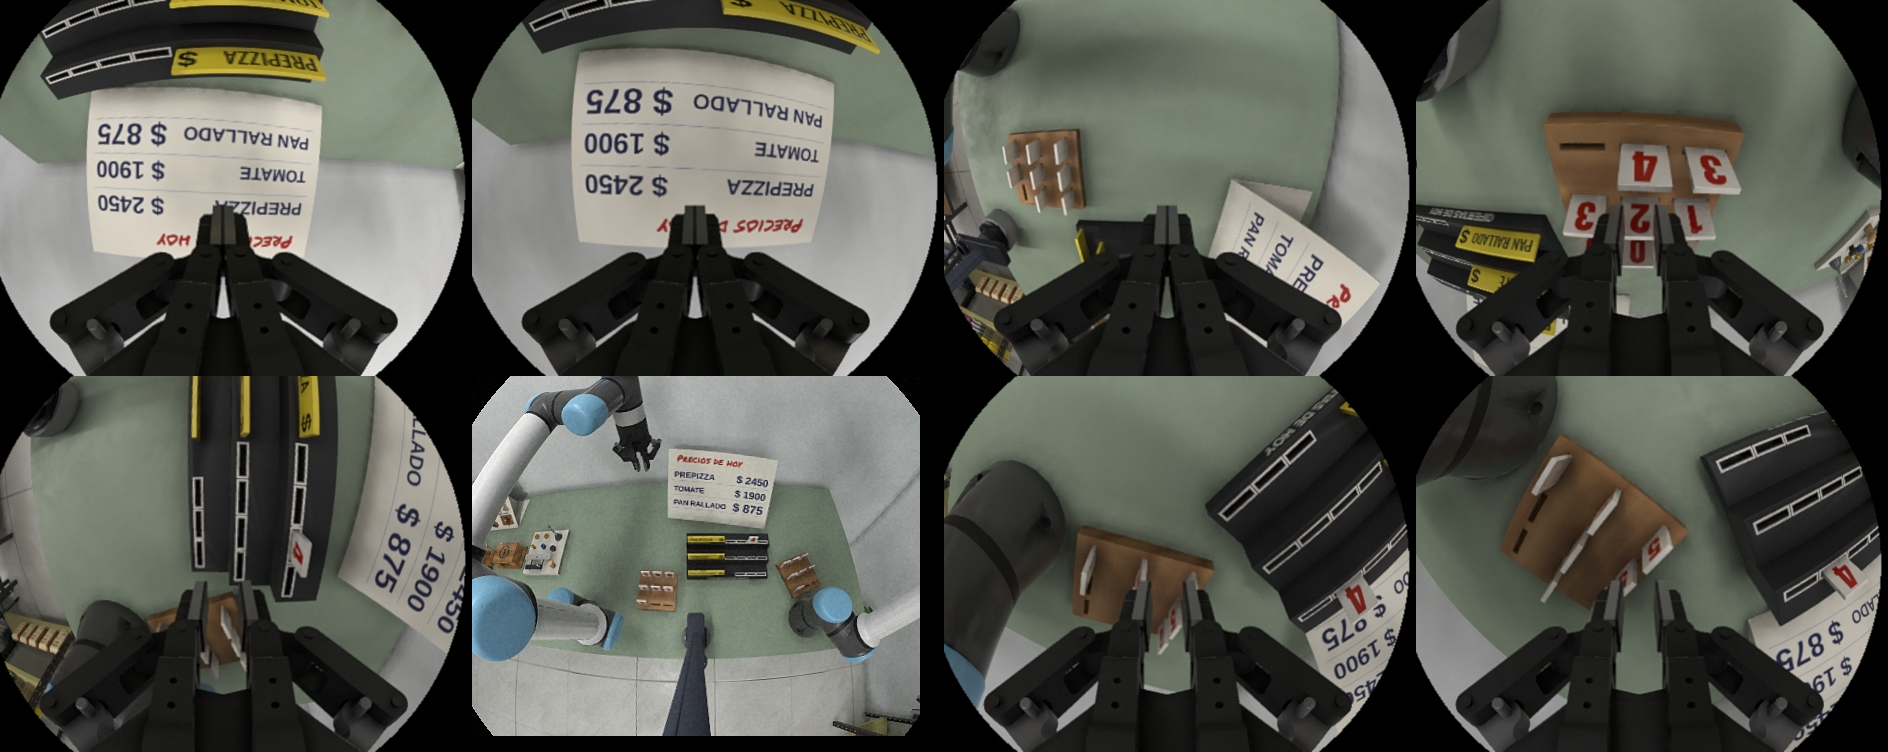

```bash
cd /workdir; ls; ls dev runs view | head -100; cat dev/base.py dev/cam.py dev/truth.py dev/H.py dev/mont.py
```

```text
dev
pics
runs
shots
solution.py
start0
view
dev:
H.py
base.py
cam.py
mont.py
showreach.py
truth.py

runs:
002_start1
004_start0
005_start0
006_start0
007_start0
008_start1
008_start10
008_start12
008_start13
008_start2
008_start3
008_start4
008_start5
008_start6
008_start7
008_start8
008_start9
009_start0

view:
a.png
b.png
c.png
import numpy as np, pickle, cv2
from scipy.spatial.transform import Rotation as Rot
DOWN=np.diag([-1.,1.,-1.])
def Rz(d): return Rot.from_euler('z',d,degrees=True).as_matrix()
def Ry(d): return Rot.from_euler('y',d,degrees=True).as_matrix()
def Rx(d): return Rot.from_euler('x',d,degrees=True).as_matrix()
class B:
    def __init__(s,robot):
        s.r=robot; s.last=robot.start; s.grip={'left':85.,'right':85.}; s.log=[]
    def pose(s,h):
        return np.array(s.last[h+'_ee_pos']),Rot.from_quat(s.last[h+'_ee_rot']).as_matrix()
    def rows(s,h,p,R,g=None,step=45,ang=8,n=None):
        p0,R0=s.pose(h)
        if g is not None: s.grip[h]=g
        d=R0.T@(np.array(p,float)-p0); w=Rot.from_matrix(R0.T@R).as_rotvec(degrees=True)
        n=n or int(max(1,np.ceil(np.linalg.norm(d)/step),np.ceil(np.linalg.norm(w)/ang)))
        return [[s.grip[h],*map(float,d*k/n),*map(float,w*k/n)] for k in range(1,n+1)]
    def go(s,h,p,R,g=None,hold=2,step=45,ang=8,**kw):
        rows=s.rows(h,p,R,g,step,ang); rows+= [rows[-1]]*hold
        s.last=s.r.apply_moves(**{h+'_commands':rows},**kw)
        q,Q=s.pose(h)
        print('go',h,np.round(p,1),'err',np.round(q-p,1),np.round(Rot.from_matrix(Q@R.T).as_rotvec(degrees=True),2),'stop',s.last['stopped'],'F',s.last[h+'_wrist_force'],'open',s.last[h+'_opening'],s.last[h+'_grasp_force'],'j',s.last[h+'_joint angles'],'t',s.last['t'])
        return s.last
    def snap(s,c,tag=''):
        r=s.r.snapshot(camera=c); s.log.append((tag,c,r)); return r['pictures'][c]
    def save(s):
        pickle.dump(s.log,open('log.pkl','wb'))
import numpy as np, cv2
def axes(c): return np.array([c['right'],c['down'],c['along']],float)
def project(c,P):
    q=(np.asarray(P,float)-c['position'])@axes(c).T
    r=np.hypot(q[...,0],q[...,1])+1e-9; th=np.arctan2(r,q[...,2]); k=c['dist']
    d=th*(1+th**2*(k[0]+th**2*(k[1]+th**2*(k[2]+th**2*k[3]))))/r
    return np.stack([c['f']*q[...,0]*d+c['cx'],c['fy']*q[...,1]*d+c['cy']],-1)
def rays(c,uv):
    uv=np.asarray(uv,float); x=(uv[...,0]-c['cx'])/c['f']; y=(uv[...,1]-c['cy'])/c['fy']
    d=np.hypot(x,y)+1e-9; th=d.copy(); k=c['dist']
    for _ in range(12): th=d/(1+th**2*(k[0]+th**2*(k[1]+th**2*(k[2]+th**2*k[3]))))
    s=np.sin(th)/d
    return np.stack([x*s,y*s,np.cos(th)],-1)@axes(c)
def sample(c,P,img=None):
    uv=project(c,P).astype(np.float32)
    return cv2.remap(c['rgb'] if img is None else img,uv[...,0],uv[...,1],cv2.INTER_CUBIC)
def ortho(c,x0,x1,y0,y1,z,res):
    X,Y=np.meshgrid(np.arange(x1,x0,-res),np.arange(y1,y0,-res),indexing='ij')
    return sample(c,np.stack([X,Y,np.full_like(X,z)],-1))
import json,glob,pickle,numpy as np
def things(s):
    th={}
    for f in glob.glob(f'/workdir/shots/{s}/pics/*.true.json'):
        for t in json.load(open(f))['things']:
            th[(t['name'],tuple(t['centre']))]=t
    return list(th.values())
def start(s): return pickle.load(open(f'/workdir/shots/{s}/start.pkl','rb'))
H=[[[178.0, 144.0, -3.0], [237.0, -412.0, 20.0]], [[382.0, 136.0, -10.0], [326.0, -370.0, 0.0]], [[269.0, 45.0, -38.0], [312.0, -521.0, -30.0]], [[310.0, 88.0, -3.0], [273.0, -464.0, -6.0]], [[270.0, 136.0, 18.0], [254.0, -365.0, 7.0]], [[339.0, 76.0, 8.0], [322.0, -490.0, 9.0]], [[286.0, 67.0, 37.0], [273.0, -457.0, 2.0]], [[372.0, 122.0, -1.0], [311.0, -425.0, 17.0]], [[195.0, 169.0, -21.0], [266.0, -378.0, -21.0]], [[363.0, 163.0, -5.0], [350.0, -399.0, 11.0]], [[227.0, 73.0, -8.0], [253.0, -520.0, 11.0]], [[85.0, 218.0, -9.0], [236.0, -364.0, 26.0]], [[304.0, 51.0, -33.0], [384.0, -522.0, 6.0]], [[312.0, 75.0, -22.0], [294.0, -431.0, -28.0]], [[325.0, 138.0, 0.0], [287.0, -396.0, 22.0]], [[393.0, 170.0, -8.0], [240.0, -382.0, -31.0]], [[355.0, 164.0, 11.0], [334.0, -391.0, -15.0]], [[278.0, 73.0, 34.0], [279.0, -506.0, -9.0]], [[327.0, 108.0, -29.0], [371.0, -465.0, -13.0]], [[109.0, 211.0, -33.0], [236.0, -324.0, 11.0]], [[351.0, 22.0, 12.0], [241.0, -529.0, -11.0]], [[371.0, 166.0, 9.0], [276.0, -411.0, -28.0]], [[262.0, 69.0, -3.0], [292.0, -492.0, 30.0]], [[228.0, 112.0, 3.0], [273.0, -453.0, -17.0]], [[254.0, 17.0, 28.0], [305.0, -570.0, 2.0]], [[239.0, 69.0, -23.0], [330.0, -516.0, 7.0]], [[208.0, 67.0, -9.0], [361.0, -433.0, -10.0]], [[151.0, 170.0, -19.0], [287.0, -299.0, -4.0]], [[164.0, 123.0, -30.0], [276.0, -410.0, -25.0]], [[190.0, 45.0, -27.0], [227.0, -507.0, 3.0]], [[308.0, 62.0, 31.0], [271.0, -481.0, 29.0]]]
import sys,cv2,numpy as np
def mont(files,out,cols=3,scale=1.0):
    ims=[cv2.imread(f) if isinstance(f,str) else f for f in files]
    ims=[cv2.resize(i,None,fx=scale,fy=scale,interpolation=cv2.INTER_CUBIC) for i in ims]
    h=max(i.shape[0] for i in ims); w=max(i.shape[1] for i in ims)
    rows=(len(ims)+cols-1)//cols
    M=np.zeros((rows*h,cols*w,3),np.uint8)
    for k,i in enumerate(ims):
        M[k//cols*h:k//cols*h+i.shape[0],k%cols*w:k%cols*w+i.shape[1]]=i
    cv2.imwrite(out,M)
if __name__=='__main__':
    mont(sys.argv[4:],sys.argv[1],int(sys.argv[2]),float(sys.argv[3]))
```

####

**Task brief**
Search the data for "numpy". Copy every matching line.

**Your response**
import numpy as np, pickle, cv2
import numpy as np, cv2
import json,glob,pickle,numpy as np
import sys,cv2,numpy as np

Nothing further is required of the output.